Global sports trade: athletes hurdle national borders for a better life

Runner Mohamed Marhum left behind poverty in Morocco to become a gold medal hopeful for Spain in the 2012 Olympics. The global sports trade is drawing more scrutiny as athletes trade talent for naturalization.

Andres Cala
Mohamed Marhum trains at the Madrid Complutense University, where he has a scholarship. As a child in Morocco, he lived in a Spanish-run youth center until being noticed by a sports recruiter.
Miguel Vidal/Reuters
Great Britain's Mo Farah (l.) runs next to Spain's Ayad Lamdassem who finished 4th in the 10000 metres men final at the European Athletics Championships in Barcelona July 27, 2010. Lamdassem was born in Morocco.

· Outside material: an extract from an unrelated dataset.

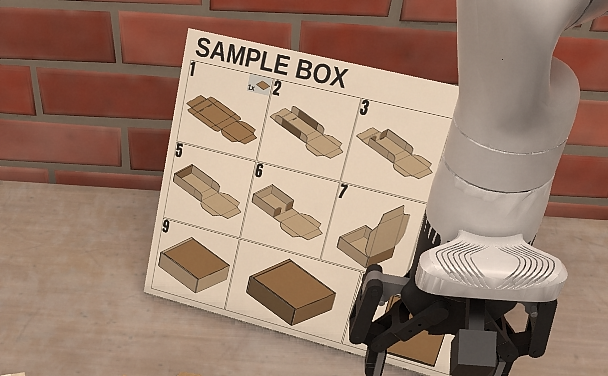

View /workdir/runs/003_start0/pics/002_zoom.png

Mohamed Marhum became the man of the house early in life. Just 7 years old, he helped support his single mother and four younger siblings by working for tips carrying everything from bags of cement mix to bushels of food across the border between Morocco and the Spanish enclave Ceuta on the northernmost tip of the Strait of Gibraltar.

On a day when his job went long and he found himself on the Spanish side of the border when it closed for the night, he did what he was best at. He ran. But even though Mohamed was faster than most boys his age, he still couldn't make it through the next crossing. Police nabbed him. And because he didn't speak Spanish and didn't have ID, he was taken to a Spanish-run youth center where, he says today, he endured a steady regime of physical abuse. After three weeks, he ran again, escaping back to his family.

Thirteen years later, Mohamed Marhum is still running. But today's he's running for the same country he once so desperately tried to escape as one of Spain's leading long-distance racers and gold medal hopefuls for the London 2012 Olympics.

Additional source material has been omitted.